Alfredo Infante sj
Nuestro país está en una situación crucial que amerita de todos los hombres y mujeres de buena voluntad un compromiso ineludible por la construcción de una convivencia pacífica. Ante esta coyuntura nos asalta como cristianos la pregunta sobre cuál es el desafío que tenemos desde nuestra fe, es decir, cuál ha de ser nuestro aporte especifico. Hemos visto como los distintos sectores políticos han hecho uso y abuso de la simbología y sensibilidad religiosa del pueblo venezolano, especialmente la relacionada con la religión cristiana. Los cristianos, aunque tengamos nuestras inclinaciones por uno u otro bando, estamos llamados al diálogo, al reconocimiento y no al atrincheramiento excluyente del adversario. Nuestra única parcela es la defensa de la dignidad humana. Ahora bien, ¿Qué se entiende por dignidad humana? ¿Qué relación hay entre fe cristiana y dignidad humana?
La palabra dignidad significa “valor”, “valioso”. Cuando hablamos de dignidad humana estamos diciendo que toda persona es valiosa, vale por sí misma, y por tanto merecerespeto, reconocimiento y reverencia, sea cual sea su filiación política, condición social, nacionalidad, religión, raza, condición sexual, etc. El artículo 1ero de la Declaración Universal de los Derechos Humanos (1948) afirma que “todos los hombres nacen libres e iguales en dignidad y derechos”.
Desde nuestra fe, valoramos la declaración de los derechos humanos y creemos también que la dignidad es un don de Dios, como lo reconoce San Pablo en su exhortación a los Corintios “¿han olvidado que son templo de Dios y que el Espíritu de Dios habita en ustedes?”(1 Cor 3,16); también el Génesis nos revela que hemos sido creados a imagen y semejanza de Dios (Gén 1,26); y Jesús nos muestra, en la parábola del juicio final, que en el respeto y reconocimiento de la dignidad del pobre se juega nuestra salvación, “lo que hiciste con uno de mis hermanos más pequeños lo hiciste conmigo” (Mt 25; 40)

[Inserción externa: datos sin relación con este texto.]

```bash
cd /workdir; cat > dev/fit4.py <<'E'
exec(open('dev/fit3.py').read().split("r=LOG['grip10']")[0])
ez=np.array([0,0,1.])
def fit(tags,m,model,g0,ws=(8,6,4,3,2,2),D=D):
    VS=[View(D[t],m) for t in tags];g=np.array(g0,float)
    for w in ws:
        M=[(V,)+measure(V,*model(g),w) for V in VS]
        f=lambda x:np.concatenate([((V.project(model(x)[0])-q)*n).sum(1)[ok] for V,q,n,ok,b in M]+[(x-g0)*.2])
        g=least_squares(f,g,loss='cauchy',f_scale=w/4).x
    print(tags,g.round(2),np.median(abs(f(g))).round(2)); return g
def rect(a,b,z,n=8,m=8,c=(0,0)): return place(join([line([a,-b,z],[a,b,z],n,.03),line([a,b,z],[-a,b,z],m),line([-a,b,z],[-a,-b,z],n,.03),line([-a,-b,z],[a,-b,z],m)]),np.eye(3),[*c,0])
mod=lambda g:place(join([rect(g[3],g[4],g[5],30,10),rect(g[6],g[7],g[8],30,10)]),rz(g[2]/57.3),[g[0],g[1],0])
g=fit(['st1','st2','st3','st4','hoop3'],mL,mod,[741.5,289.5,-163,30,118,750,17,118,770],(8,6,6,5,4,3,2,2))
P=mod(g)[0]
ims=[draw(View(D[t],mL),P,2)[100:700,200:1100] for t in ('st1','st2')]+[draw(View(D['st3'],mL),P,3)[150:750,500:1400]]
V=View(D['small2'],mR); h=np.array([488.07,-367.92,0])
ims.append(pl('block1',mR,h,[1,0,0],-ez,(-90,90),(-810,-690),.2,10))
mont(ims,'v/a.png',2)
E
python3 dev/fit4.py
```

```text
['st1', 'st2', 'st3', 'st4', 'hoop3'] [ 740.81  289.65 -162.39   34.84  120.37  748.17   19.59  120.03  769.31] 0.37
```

Jesús reconoció y respetó la sacralidad de la persona humana, su dignidad. Por eso, es recordado por sus seguidores como quien “paso por la vida haciendo el bien” (Hch 10,38). Esta memoria tiene que ver con su manera reverente, respetuosa y amorosa de tratar a los demás, especialmente a los más pobres; quienes fueron el centro de su misión (Lc 4, 18). También tuvo un trato especial con los excluidos, acogiendo a las prostitutas señaladas como pecadoras públicas en la sociedad (Lc 7,36-50); sentándose a banquetear con los mal vistos publicanos (Lc 7,27-32); tocando a los “impuros” leprosos ( Lc 5,12-16); despertando en el ciego Bartimeo la fuerza sanadora de la fe ( Lc 18, 31-43) y dando de comer a la muchedumbre hambrienta (Mc 8,1-10).
Al final de su vida, como señal de reverencia a la dignidad humana, vemos a Jesús, el hijo de Dios, arrodillándose ante sus discípulos para lavarle los pies, explicando el desconcertante gesto con unas breves palabras, “¿Comprenden lo que he hecho con ustedes? Ustedes me llaman Maestro y Señor, y con razón, porque lo soy. Pues si yo, el maestro y el Señor les he lavado los pies, también ustedes deben lavarse los pies unos a otros” (Jn 13,13-14). Este hecho nos muestra que para Jesús la dignidad humana es absoluta.
El Nazareno siempre dejó claro que la persona humana no es un medio sino un fin en sí misma, y esta convicción lo llevó a cuestionar a quienes ponían al orden establecido, al templo y a la ley por encima de la persona, por eso insistió que “el sábado se hizo para el hombre y no el hombre para el sábado, así que el hombre es también dueño del sábado” (Mc 2,27-28). Este modo tan radical de Jesús al servicio de la dignidad humana es un desafío para los creyentes en esta coyuntura, porque más allá de cualquier inclinación política totalmente justificada, debe prevalecer la opción absoluta por la dignidad humana.
En síntesis, trabajar por la defensa de la dignidad humana y establecer, en esta hora de fractura, los puentes que posibiliten una convivencia pacífica y de respeto mutuo, es hoy el modo más adecuado de expresar nuestra fe en Jesucristo. Los cristianos, de ambas partes, tienen la responsabilidad histórica, junto a los hombres y mujeres de buena voluntad, de apostar por el diálogo y el reconocimiento mutuo al servicio de la paz social fundada en la protección y defensa de la dignidad humana. La complicidad con cualquier actor político que no reconozca e irrespete la dignidad humana es cristianamente un pecado grave que la historia difícilmente nos absolverá.